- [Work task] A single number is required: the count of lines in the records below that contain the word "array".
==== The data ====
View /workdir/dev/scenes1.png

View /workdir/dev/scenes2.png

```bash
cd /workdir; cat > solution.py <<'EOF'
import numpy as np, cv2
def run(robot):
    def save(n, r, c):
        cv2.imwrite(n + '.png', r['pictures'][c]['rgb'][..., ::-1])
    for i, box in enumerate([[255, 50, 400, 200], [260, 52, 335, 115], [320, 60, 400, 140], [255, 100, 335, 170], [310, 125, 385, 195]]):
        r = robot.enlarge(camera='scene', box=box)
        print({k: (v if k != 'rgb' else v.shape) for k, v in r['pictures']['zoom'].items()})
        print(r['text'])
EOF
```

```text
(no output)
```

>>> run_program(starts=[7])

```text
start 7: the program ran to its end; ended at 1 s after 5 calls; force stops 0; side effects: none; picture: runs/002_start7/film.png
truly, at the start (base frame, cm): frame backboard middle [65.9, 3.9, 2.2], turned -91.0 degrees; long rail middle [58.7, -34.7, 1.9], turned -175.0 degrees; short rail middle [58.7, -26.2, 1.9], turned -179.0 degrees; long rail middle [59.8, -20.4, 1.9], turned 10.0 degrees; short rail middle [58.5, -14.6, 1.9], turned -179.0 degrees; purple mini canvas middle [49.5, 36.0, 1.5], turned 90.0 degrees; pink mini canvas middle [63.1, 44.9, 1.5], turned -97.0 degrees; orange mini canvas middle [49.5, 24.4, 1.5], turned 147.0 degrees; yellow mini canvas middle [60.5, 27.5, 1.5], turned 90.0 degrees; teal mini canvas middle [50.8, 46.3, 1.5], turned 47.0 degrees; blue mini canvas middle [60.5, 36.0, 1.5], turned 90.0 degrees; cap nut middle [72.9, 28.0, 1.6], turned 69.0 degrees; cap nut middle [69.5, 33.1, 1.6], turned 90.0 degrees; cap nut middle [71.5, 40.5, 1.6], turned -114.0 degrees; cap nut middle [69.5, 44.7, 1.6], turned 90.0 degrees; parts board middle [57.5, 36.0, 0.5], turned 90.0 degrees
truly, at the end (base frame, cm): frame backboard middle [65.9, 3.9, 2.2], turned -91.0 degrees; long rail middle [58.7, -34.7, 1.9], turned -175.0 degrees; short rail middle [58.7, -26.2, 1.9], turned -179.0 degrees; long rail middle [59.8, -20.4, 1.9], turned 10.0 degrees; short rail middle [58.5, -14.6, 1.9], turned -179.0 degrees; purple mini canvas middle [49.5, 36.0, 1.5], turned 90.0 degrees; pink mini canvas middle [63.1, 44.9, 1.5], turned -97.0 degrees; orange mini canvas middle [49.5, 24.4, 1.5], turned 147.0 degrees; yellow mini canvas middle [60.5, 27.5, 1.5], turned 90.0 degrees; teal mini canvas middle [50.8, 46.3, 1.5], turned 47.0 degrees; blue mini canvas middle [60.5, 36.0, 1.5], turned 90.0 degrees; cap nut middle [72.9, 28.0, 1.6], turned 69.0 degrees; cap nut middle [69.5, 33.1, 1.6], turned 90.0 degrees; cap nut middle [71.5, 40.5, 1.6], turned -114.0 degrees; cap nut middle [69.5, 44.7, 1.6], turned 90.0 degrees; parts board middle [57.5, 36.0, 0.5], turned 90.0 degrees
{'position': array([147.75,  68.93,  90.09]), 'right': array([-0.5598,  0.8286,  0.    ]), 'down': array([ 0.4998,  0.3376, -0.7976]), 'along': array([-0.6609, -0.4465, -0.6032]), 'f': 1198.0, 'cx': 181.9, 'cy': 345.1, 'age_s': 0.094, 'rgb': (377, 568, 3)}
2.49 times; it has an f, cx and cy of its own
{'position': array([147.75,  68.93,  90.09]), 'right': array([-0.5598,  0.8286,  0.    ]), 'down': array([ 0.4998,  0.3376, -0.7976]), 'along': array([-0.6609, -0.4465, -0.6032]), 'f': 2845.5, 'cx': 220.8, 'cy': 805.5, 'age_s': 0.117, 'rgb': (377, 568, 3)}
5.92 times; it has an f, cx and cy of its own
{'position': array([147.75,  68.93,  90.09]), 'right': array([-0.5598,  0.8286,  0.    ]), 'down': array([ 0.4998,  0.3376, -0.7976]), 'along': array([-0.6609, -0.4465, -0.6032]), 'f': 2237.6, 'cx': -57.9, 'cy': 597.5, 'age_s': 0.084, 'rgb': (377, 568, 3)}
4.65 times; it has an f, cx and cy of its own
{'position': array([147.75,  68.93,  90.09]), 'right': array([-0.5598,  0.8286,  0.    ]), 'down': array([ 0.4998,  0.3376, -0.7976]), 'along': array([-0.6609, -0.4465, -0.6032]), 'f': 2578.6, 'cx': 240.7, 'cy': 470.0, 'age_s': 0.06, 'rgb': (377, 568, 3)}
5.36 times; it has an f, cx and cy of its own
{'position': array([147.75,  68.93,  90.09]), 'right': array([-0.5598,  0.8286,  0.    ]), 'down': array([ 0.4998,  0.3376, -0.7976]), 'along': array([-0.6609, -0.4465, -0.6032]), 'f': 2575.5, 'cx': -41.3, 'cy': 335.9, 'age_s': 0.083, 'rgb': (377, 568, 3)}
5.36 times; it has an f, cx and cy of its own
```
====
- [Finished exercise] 5